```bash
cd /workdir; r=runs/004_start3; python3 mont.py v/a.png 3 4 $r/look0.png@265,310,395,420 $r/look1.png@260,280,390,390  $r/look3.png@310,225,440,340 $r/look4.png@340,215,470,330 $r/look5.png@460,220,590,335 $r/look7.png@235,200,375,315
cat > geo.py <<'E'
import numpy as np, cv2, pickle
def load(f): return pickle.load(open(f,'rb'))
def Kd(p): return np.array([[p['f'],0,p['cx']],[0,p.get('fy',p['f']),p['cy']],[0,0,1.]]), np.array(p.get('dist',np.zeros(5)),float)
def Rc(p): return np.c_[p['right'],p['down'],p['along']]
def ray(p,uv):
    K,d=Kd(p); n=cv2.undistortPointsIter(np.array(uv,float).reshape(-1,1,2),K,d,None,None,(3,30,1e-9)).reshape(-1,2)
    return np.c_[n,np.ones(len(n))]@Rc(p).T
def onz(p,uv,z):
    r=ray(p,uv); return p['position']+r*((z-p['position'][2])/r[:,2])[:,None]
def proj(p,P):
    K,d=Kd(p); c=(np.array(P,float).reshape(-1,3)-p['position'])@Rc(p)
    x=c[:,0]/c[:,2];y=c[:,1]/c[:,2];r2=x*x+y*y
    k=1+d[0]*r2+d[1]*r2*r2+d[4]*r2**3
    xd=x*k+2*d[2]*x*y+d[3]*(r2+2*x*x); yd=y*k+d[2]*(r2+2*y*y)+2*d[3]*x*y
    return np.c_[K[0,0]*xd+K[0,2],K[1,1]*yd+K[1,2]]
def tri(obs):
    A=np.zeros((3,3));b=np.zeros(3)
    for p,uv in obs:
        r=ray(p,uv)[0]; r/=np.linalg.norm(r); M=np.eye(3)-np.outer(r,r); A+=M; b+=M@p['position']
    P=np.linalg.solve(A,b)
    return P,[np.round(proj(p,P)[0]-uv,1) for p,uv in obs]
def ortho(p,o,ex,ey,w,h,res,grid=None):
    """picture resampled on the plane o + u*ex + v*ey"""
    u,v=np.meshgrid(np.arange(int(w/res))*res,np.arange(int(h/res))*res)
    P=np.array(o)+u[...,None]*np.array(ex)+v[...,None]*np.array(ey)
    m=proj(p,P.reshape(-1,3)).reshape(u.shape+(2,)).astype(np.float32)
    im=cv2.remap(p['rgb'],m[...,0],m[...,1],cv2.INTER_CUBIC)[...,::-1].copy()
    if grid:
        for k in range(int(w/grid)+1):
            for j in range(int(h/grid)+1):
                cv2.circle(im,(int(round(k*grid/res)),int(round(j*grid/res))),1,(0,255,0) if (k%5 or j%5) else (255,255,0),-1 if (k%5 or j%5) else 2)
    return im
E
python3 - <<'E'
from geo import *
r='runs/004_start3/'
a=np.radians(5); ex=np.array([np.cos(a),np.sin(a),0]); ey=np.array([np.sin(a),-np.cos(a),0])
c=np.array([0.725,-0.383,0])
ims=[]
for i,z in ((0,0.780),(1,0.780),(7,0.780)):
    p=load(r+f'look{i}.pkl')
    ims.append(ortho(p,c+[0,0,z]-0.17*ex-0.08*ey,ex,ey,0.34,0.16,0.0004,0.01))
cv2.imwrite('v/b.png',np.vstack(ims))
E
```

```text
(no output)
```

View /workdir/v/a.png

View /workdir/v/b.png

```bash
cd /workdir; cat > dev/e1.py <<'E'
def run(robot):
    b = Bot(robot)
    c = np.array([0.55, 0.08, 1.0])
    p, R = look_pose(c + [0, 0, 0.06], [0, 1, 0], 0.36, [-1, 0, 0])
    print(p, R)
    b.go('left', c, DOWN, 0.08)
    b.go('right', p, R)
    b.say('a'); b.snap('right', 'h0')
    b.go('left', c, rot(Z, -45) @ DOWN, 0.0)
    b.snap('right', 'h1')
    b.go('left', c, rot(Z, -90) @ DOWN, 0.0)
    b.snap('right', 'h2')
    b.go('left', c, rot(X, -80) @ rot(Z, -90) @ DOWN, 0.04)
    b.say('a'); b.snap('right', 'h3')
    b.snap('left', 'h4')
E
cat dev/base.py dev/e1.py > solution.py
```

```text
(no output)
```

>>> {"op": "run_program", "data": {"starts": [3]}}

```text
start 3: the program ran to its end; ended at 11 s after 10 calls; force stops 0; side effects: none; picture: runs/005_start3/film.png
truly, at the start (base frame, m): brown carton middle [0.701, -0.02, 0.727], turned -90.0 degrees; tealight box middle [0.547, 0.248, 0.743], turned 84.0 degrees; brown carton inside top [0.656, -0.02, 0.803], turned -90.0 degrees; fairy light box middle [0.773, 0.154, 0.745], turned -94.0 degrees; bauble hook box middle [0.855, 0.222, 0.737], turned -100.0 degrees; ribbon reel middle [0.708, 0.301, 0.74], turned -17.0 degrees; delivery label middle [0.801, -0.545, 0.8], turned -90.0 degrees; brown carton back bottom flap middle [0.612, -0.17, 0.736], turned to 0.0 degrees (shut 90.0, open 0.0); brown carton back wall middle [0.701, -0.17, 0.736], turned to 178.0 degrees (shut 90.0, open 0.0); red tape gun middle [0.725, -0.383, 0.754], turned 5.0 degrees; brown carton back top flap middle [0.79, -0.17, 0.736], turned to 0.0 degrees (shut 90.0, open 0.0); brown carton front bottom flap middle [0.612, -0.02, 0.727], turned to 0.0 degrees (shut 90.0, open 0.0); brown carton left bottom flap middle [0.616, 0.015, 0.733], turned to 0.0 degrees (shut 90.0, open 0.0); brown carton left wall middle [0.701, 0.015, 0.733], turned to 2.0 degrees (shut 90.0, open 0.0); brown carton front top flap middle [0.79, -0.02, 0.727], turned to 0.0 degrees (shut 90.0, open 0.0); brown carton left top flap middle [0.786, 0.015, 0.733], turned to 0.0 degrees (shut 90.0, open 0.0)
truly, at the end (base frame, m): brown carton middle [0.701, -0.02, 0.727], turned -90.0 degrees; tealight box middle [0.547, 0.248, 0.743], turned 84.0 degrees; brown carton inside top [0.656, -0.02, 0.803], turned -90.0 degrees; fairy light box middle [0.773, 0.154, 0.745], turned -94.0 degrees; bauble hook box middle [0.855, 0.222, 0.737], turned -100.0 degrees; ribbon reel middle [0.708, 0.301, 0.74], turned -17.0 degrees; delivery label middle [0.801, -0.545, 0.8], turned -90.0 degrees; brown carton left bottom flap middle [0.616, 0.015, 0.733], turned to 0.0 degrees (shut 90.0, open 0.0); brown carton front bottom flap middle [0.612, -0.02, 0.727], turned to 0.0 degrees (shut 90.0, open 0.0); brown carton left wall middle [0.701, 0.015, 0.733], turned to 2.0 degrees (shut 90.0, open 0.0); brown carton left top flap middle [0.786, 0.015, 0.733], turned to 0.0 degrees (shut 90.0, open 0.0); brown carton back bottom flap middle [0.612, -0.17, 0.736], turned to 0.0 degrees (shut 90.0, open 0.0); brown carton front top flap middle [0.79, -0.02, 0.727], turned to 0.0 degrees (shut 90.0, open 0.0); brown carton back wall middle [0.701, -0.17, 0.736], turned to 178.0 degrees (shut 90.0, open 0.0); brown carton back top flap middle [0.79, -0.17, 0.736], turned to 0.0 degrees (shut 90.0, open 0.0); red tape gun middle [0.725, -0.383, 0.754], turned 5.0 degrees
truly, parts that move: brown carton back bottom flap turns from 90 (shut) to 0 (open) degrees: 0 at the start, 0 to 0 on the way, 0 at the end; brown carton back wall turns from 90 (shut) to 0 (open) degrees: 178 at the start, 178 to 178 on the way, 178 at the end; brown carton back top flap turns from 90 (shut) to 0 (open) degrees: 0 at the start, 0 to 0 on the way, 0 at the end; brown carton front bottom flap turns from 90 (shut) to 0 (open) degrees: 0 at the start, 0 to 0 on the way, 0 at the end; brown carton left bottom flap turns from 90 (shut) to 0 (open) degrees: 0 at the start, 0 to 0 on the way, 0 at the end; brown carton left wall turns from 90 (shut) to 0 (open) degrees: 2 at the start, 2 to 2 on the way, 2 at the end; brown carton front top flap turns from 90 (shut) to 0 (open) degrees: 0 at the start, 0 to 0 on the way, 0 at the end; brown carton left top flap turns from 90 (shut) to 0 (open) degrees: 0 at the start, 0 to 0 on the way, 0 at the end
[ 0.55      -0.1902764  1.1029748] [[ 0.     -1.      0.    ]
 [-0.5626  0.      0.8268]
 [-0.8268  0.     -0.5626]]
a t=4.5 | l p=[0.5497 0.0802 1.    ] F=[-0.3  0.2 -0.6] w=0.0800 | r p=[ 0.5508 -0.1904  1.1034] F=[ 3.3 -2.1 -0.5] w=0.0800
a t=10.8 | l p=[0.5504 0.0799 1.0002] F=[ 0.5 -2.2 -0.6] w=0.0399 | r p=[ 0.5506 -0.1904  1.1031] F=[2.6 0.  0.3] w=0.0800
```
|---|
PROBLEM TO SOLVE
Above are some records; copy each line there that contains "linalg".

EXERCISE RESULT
        r=ray(p,uv)[0]; r/=np.linalg.norm(r); M=np.eye(3)-np.outer(r,r); A+=M; b+=M@p['position']
    P=np.linalg.solve(A,b)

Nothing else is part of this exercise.